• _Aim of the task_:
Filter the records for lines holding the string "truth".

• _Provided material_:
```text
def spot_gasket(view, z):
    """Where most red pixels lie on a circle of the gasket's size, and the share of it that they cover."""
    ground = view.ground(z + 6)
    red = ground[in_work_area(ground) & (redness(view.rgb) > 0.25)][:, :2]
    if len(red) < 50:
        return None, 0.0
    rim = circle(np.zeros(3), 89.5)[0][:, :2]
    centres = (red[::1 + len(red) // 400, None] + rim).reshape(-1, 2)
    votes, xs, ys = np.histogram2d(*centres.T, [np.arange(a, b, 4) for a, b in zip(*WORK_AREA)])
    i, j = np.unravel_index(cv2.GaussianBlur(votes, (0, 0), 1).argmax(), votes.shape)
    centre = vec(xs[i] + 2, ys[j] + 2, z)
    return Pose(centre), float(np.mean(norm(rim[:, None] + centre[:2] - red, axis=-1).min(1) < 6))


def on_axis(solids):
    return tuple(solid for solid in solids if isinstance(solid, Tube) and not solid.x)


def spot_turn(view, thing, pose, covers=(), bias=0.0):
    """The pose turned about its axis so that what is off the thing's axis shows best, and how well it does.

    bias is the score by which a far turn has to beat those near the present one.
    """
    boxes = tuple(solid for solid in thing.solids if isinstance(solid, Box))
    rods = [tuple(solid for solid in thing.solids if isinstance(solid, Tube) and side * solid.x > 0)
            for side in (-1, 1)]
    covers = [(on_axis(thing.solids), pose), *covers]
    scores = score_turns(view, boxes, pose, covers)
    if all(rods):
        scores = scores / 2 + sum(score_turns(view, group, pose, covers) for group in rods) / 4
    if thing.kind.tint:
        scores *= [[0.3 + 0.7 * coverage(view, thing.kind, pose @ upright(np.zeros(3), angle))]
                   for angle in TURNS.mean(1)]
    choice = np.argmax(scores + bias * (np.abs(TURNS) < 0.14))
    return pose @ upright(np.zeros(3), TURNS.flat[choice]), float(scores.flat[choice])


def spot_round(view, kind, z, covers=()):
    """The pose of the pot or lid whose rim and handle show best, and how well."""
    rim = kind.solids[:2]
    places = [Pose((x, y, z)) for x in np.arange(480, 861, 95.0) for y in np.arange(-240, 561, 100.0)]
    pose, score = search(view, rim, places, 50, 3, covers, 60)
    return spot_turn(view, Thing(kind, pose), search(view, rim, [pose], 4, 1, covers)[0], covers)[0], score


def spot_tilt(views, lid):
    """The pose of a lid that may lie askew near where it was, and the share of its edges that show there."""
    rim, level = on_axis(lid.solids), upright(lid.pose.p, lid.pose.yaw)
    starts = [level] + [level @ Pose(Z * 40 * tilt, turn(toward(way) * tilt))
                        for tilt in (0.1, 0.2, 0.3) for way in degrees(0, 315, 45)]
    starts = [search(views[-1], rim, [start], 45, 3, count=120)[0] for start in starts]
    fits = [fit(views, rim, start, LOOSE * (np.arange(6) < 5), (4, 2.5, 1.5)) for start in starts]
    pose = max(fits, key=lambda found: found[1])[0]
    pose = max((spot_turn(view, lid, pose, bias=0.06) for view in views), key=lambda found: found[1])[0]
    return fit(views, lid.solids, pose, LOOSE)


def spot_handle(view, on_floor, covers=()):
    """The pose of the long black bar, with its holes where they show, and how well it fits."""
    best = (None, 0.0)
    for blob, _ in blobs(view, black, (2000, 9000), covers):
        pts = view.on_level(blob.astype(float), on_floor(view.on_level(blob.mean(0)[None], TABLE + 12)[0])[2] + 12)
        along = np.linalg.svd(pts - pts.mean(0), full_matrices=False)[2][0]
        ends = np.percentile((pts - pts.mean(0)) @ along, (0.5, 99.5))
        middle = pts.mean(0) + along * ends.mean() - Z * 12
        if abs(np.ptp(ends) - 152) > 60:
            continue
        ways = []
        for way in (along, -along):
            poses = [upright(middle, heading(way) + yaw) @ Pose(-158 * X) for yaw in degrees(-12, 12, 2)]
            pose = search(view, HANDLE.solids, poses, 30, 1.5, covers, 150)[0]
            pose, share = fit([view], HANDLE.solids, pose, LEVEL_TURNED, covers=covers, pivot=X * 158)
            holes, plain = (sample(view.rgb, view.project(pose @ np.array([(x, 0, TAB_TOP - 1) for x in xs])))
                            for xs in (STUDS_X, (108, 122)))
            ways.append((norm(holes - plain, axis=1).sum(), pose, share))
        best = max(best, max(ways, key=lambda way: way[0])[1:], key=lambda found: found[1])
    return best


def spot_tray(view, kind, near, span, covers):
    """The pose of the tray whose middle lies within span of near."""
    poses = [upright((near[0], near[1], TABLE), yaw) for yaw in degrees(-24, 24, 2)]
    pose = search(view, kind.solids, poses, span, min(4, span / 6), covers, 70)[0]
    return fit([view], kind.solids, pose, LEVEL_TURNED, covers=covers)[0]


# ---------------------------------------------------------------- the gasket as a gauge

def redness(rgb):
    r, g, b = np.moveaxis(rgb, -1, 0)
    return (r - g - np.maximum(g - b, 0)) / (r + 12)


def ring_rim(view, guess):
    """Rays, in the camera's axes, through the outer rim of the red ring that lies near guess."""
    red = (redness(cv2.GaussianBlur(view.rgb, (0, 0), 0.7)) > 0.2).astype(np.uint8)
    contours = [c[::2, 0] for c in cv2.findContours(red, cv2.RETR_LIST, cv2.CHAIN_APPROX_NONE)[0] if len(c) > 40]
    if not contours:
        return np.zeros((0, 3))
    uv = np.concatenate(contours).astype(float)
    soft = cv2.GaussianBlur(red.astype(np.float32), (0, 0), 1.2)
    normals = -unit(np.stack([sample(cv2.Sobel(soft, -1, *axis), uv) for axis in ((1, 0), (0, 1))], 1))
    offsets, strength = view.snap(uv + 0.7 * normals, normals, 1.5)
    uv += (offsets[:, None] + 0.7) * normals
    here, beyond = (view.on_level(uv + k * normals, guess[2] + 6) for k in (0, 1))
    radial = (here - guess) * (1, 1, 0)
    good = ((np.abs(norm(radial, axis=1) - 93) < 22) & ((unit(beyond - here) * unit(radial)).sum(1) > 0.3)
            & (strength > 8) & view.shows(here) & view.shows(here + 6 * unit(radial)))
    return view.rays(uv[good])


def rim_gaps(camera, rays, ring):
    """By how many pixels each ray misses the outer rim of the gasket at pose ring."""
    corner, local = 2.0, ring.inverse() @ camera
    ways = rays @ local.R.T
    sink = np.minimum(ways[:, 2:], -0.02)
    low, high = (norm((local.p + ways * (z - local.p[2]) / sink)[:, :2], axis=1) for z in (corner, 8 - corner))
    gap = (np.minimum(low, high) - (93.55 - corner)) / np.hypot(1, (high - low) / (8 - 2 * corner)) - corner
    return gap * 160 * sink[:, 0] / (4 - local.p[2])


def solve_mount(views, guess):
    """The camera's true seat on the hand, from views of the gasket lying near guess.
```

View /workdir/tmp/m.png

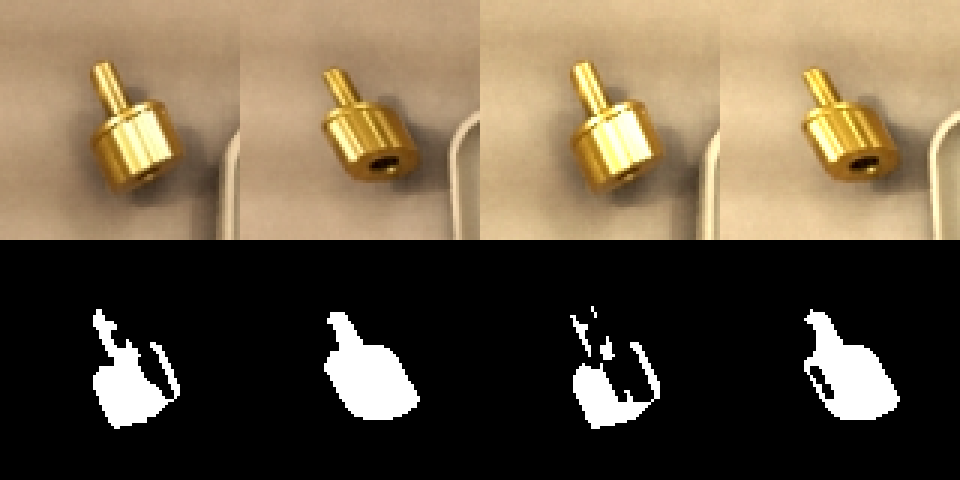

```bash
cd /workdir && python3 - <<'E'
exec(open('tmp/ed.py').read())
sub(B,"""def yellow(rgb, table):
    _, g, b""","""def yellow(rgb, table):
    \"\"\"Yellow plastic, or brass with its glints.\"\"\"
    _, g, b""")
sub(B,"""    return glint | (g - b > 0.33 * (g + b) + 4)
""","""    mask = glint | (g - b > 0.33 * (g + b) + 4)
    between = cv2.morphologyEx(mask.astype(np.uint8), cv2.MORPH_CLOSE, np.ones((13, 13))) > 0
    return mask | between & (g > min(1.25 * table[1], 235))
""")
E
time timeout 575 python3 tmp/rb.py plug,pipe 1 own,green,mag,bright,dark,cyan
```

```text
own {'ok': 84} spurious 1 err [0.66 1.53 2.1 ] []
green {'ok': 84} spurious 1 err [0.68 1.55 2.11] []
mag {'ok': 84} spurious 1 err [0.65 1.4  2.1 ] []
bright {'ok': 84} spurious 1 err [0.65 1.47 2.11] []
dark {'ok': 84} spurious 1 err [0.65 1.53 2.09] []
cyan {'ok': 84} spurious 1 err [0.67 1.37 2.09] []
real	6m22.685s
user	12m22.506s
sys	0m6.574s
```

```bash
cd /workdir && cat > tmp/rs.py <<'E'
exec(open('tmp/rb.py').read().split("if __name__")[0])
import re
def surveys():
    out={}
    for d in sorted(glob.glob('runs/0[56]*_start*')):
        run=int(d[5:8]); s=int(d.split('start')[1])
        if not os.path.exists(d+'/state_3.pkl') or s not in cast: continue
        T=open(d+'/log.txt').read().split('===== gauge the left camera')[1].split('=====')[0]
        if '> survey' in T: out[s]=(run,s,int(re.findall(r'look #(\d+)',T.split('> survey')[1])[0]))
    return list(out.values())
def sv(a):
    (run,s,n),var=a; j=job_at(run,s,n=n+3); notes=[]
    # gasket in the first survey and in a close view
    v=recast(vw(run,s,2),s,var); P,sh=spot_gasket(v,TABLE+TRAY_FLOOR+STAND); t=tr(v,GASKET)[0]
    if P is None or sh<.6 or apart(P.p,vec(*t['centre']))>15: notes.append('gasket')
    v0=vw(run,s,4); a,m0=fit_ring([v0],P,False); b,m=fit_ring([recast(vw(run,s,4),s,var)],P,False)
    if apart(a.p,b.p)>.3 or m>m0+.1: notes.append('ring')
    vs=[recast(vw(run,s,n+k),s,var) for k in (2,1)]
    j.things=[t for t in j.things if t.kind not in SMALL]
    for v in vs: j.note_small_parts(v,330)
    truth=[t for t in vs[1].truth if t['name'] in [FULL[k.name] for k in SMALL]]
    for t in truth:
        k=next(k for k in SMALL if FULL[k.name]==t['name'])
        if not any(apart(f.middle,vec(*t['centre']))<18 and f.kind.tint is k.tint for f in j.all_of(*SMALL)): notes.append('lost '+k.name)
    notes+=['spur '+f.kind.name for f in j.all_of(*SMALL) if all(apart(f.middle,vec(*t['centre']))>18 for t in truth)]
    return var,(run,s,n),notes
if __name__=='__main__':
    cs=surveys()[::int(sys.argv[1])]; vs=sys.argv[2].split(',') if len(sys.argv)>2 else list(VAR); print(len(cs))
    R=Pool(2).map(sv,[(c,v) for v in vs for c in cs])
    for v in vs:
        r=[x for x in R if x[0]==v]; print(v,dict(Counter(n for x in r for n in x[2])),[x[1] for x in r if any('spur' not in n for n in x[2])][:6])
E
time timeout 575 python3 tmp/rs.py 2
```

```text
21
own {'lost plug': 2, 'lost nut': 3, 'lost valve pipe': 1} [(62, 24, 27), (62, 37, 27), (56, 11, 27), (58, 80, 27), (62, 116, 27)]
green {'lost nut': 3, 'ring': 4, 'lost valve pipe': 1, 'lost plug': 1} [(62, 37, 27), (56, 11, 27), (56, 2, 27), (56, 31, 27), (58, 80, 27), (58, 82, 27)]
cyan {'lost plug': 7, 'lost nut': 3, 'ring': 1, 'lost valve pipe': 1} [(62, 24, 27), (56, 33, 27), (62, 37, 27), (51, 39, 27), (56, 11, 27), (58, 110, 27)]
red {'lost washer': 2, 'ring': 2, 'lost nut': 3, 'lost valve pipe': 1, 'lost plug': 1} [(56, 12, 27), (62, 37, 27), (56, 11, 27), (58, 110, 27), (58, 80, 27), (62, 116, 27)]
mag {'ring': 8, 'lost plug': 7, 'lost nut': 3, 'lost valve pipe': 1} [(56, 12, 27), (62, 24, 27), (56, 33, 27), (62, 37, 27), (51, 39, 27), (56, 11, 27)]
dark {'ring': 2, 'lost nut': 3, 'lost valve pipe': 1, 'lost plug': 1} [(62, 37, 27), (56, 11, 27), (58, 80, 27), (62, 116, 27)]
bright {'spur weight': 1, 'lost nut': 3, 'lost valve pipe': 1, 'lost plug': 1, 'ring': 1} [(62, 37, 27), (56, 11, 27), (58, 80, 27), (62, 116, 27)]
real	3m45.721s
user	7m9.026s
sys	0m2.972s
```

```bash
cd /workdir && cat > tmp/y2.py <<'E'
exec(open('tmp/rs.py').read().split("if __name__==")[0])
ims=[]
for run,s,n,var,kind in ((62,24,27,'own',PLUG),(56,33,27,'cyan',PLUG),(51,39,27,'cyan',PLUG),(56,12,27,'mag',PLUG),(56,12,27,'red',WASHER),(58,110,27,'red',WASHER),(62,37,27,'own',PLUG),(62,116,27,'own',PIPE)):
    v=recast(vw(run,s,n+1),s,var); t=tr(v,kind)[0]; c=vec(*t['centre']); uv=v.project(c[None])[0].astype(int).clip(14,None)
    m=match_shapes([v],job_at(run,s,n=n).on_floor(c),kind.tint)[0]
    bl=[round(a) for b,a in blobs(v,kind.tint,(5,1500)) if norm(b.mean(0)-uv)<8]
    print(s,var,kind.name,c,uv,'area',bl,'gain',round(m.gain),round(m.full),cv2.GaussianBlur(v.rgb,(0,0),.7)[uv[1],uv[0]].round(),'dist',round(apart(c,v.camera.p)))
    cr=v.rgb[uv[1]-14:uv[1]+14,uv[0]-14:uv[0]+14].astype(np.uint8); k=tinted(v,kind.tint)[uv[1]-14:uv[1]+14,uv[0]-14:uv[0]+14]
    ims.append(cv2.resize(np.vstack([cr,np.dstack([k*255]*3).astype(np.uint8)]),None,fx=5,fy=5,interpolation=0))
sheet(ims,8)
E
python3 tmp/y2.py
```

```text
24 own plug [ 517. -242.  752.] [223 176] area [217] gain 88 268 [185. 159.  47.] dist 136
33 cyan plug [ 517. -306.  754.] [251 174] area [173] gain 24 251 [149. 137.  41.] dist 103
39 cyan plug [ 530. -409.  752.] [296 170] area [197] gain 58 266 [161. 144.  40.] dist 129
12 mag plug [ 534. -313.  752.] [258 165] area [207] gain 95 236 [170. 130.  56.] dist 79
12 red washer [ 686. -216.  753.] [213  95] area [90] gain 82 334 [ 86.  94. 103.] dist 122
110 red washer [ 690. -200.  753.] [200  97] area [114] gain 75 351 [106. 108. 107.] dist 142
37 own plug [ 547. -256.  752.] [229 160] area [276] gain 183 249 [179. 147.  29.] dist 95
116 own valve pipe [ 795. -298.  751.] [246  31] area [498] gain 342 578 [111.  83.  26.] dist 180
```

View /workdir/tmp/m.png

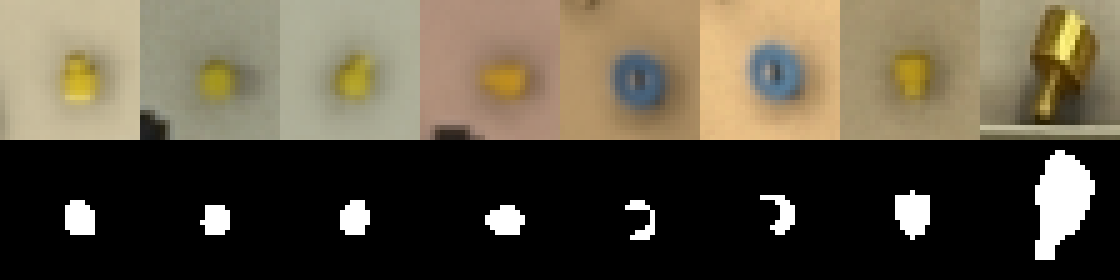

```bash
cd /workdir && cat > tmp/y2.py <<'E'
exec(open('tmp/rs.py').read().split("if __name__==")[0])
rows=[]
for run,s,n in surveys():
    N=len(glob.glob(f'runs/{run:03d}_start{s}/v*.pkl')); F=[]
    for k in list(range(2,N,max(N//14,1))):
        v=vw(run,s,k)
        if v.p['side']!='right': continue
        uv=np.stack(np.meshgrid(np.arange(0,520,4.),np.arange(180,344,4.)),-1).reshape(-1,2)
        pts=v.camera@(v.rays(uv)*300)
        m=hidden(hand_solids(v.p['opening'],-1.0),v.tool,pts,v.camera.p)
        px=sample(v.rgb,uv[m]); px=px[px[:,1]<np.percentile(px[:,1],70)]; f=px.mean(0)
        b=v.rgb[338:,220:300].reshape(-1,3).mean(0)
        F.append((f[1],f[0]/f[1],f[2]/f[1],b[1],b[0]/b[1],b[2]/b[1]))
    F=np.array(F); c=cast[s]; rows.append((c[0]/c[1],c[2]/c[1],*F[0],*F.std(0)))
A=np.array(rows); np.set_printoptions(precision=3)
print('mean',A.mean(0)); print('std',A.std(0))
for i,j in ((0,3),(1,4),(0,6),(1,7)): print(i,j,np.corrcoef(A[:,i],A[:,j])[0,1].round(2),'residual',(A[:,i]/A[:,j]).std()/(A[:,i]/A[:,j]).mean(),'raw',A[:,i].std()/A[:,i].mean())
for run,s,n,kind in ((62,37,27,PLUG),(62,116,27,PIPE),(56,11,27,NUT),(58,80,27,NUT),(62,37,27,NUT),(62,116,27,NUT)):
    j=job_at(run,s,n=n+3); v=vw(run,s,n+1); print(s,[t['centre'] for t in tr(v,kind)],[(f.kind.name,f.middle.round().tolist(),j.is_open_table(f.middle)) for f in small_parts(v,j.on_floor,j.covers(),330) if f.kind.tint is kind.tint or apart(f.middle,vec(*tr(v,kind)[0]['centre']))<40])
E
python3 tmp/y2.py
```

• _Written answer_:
    truth=[t for t in vs[1].truth if t['name'] in [FULL[k.name] for k in SMALL]]
    for t in truth:
    notes+=['spur '+f.kind.name for f in j.all_of(*SMALL) if all(apart(f.middle,vec(*t['centre']))>18 for t in truth)]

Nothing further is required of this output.